Monika, elle, assure qu’elle n’a pas eu le choix de faire une croix sur l’entreprise qu’elle devait léguer à son fils de 29 ans. « Mes employés ne voulaient pas entrer travailler. Leurs clients, quant à eux, ne voulaient pas se pointer. Soit par peur du virus, soit pour boycotter une économie qu’ils rejettent. »
Une autre raison qui l’a poussée à travailler de la maison, dit l’expressive styliste, ce sont les règlements. « Il aurait fallu prendre la température des clients, nous balader avec des masques conçus pour des médecins, et enfiler des visières que les chirurgiens portent quand ils charcutent des patients sur une table d’opération. Tout ça pour couper des cheveux. De la folie, si vous voulez mon avis ! » « J’ai 60 ans, je n’ai pas envie de niaiser ! enchaîne-t-elle, sur une lancée. Une des joies de venir au salon, c’est le toucher, l’échange. Pas se faire recevoir par un robot en combinaison. »
Au Québec, du côté des règlements, il y a eu de petits cafouillages, souligne de son côté Stéphane Roy. Une version antérieure du guide sanitaire destiné à son milieu, dit-il, imposait le port de lunettes de protection aux coiffeurs (« même les médecins ne portent pas ça ! ») et d’une blouse obligatoirement changée entre chaque client. Lesdites règles ont depuis été assouplies. Résultat ? « Beaucoup de propriétaires de salons ont acheté des centaines de blouses pour des milliers de dollars inutilement. » Une dépense dont n’avait pas besoin une industrie frappée par l’annulation des bals de finissants, des mariages, des festivals.

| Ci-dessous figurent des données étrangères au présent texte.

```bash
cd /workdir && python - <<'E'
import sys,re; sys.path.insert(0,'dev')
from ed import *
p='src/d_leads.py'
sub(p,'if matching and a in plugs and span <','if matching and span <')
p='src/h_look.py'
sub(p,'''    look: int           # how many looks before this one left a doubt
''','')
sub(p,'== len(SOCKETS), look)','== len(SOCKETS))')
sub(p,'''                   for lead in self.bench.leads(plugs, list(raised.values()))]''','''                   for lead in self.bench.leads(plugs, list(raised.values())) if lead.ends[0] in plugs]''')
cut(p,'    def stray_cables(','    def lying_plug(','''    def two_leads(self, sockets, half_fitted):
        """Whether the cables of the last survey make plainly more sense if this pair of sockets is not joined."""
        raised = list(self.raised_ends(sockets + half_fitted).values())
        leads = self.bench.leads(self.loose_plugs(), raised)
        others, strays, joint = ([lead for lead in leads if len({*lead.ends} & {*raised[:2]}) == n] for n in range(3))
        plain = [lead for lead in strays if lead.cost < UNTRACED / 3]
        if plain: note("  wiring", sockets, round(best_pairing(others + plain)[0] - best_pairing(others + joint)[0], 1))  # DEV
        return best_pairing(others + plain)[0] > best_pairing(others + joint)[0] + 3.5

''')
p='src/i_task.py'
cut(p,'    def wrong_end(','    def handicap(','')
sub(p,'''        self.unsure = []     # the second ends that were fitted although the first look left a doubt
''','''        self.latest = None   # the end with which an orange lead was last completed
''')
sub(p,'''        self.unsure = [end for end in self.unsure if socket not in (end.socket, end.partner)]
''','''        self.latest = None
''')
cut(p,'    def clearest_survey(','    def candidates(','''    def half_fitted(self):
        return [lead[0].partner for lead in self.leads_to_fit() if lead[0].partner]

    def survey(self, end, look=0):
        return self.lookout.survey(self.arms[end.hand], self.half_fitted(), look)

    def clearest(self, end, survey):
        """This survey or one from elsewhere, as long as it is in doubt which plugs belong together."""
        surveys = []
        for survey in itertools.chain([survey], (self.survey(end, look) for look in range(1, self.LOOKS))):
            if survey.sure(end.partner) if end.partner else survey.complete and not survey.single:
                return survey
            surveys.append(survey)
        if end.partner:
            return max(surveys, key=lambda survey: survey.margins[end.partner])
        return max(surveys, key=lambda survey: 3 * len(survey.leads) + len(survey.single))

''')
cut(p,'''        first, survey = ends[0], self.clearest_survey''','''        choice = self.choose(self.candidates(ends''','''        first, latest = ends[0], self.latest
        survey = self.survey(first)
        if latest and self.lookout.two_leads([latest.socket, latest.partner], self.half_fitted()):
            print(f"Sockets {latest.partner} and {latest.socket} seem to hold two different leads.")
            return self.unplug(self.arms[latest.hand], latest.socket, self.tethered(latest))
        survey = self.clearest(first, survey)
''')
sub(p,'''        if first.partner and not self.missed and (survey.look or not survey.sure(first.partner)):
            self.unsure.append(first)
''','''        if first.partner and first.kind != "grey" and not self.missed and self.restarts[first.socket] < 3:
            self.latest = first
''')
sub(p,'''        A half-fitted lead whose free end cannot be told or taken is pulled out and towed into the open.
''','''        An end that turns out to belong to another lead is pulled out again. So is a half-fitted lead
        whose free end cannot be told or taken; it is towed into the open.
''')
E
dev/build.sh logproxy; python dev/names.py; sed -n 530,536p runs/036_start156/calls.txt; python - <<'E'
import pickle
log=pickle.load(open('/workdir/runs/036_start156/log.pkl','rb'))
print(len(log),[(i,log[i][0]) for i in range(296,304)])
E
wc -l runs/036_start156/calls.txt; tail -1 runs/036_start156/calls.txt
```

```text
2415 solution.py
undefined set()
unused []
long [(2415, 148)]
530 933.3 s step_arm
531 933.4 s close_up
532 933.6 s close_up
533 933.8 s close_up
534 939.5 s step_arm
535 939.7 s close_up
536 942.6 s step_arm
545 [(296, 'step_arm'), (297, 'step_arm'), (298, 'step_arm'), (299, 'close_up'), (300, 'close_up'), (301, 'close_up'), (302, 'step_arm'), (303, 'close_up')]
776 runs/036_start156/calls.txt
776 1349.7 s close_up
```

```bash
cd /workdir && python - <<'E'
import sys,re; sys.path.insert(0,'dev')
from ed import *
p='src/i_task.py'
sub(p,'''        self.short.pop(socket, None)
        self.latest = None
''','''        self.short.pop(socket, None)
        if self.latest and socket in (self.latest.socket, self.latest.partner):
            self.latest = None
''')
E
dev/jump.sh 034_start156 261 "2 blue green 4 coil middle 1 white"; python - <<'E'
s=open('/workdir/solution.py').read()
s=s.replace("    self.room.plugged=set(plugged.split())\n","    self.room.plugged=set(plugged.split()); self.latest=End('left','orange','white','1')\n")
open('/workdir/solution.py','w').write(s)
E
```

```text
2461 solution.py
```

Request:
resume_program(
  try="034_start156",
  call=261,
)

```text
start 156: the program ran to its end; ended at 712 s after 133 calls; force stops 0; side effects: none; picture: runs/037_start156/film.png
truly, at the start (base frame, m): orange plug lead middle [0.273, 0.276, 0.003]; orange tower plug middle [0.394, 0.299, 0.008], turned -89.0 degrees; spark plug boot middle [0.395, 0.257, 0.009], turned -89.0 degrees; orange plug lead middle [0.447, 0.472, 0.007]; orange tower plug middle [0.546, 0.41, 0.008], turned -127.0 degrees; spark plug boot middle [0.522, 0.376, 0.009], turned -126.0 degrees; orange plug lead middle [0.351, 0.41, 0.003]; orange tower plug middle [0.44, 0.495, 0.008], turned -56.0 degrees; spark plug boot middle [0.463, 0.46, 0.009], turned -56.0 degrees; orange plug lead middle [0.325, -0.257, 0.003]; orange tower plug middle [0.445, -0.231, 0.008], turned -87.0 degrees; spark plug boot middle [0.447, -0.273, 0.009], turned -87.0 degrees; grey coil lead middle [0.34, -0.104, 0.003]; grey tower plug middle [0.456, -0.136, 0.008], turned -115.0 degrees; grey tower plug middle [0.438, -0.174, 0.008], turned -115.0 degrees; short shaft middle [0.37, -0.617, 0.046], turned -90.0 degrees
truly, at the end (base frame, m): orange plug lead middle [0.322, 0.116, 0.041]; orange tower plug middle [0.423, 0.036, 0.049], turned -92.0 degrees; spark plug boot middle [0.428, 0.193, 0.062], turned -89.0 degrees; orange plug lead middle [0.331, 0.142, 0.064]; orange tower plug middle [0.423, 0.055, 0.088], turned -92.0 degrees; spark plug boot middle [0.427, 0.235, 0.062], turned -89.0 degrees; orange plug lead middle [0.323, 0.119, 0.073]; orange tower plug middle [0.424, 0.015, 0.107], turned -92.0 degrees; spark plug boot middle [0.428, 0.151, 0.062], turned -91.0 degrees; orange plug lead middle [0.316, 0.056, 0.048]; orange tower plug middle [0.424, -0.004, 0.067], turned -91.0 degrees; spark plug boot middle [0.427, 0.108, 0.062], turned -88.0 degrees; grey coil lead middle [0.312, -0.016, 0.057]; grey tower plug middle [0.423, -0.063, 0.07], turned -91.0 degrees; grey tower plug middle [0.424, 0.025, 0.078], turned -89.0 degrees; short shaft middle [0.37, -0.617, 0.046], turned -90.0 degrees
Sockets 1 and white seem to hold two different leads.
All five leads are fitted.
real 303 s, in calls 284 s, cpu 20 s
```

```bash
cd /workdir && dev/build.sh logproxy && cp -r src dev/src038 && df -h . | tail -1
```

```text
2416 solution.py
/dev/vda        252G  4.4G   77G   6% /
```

Reste une certaine lueur. En région, où les coiffeurs ont rouvert depuis le 1er juin, les choses vont bien. « Les propriétaires disent que les clients leur amènent une énergie incroyable, rapporte Stéphane Roy. Et dans la grande région de Montréal, où la plupart des salons ont décidé d’augmenter les prix de 5 % à 20 %, la clientèle accepte et comprend la situation. » Ne reste plus qu’à passer au salon.